Carefully, Duncan slit the stitches with his knife. He turned the charm over in his hand and recognised the sigil for safe travelling carved into the bone. It hadn’t done the poor fellow much good.

Straightening up, he tucked away his knife and turned back towards the trees, slipping the charm into his pocket. Maybe someone from Sor’s ride would recognise it and give him a name, so the dead could be properly sung – and maybe, in time, vengeance properly taken.

When he reached Kael, the scar-faced seeker still had his back set resolutely towards the plain and its grim burden. Duncan couldn’t say he blamed him. From the looks of it, the two Morennadh had died hard.

‘Two Morennadh,’ he said. ‘Stripped of anything of value, right down to their boots. How did you know they were there?’

Kael spat, scowling. ‘Smelled what was done to ’em.’ He scrubbed his palm across his nose, as if the foetid stench that troubled him was something physical that could be wiped away. ‘Smells bad.’

The cold had kept the bodies from stinking; only the faintest odour of corruption on the air had betrayed that they were on their way back to the earth, but that wasn’t what Kael was referring to.

‘Do you know who did it?’ Duncan hardly needed to ask; this side of the Archen Mountains, the north side, the culprits could only be Nimrothi.

Kael shook his head. ‘No, but I can tell you where they went – towards the pass at Saardost.’ He scrubbed his nose again. ‘This place stinks.’

Saardost made sense: it was the lowest of the three passes through the an-Archen and the easiest to travel – passable with care even at this time of year, before the thaw was under way. But the tracks he’d seen indicated only a small party, nowhere near large enough to be the war band. Scouts, then, and they’d run across two of the Morennadh’s own.

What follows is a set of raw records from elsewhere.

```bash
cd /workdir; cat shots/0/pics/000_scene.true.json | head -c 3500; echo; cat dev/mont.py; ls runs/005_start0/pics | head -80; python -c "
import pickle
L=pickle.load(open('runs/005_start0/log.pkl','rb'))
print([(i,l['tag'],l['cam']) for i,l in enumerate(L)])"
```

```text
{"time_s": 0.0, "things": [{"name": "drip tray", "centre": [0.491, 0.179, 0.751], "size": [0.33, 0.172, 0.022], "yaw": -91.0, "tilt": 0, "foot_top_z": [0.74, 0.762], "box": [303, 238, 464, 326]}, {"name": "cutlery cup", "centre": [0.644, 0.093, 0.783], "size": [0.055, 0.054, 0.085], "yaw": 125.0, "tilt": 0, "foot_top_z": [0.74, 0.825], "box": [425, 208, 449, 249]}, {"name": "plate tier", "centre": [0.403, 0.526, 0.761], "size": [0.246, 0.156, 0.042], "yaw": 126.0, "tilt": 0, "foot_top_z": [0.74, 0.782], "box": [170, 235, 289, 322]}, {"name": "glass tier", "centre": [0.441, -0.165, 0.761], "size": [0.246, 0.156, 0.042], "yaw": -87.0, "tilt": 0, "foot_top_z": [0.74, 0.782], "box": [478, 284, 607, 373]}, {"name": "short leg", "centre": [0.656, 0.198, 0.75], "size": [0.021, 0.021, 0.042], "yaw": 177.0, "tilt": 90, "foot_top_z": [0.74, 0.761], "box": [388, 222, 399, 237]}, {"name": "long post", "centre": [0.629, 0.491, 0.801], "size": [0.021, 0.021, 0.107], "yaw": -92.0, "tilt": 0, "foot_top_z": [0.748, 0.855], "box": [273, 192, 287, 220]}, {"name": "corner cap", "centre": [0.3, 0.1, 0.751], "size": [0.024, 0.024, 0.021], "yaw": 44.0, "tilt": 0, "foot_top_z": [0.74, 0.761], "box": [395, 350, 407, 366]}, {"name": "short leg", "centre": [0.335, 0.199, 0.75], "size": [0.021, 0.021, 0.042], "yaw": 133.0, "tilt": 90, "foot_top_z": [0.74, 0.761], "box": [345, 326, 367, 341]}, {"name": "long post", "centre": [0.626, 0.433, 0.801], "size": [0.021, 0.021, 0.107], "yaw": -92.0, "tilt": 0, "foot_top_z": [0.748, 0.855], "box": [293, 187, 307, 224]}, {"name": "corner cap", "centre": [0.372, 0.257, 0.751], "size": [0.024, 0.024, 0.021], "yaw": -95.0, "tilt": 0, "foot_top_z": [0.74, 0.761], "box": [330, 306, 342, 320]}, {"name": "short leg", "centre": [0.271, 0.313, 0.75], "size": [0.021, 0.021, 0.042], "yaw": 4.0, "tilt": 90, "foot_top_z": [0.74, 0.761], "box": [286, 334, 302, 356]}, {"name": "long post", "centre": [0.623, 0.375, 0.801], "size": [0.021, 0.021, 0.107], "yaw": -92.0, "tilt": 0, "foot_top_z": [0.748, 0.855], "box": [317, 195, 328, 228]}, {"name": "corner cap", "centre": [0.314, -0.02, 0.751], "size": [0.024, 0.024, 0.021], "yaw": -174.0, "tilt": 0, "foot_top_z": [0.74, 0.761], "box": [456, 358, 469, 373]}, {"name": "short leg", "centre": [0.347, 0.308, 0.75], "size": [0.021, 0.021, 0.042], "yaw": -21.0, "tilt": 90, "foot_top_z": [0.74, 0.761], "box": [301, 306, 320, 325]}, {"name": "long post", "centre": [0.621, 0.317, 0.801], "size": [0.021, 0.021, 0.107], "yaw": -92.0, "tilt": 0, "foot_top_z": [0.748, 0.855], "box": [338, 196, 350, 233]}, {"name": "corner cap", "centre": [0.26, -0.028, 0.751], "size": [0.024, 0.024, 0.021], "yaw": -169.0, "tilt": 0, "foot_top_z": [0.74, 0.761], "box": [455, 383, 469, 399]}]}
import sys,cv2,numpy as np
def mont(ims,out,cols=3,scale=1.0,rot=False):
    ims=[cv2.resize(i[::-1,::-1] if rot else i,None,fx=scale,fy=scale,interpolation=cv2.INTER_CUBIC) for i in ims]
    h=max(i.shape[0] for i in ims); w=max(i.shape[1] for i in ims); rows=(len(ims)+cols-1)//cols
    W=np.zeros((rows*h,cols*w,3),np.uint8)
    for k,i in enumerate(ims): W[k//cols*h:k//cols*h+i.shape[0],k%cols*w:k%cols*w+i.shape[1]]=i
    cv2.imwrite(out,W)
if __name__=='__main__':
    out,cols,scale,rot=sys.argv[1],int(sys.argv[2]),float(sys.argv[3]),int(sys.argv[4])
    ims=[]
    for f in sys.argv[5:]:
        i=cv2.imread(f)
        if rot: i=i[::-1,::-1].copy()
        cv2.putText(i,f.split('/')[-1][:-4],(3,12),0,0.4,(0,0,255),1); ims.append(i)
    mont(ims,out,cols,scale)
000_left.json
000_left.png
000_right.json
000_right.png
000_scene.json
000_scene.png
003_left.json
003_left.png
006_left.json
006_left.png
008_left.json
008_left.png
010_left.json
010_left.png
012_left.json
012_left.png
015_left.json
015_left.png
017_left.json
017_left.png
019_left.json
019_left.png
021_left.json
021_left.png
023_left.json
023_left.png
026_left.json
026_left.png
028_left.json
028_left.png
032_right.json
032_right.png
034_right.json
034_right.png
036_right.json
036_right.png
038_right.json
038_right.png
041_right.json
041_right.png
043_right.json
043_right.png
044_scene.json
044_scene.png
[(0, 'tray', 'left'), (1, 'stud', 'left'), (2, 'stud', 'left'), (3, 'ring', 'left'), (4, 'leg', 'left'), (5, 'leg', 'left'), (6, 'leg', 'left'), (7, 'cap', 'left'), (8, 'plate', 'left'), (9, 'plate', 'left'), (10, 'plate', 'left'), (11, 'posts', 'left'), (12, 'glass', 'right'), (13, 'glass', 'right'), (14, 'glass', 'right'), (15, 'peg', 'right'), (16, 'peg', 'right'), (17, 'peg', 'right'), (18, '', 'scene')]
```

A short time later, the rest of the patrol returned and made their report. As far as they’d been able to follow the tracks in the time allotted, they’d seen spoor for only a half-dozen horses at most, which confirmed Duncan’s theory of a scouting party, hugging the foothills as they headed towards the pass. Of the Nimrothi war band there was no sign. They could be further out on the plain, or nowhere within a hundred miles; it was impossible to say.

‘But now they know we’re looking for them,’ he muttered, hands on hips.

‘Also means they’re between us and the pass.’ Kael scratched at his beard, carefully avoiding the tail of the scar. ‘The scouts are, anyway. We could take the long road, and go back through King’s Gate. Only two days from here.’

Duncan was shaking his head almost before his lieutenant finished speaking. ‘It’s still too early in the year to be sure the Gate is passable – we might end up in snow to our noses. No, we follow them east, back the way we came, rejoin the rest of the ride then go through Saardost in numbers. The Nimrothi know we have scouts of our own here, but they won’t know that
we
have discovered
theirs
. As long as they think they’re undetected they won’t risk a confrontation with a larger party.’ It was what he would do in their position: stay out of sight, observe, report back. He wouldn’t risk a battle if there was a chance his men might come off worst.

Though the odds were in his favour, it was still a gamble. It was also the only option open to him. Sor was at Saardost Keep, and he needed to know what had happened to his men.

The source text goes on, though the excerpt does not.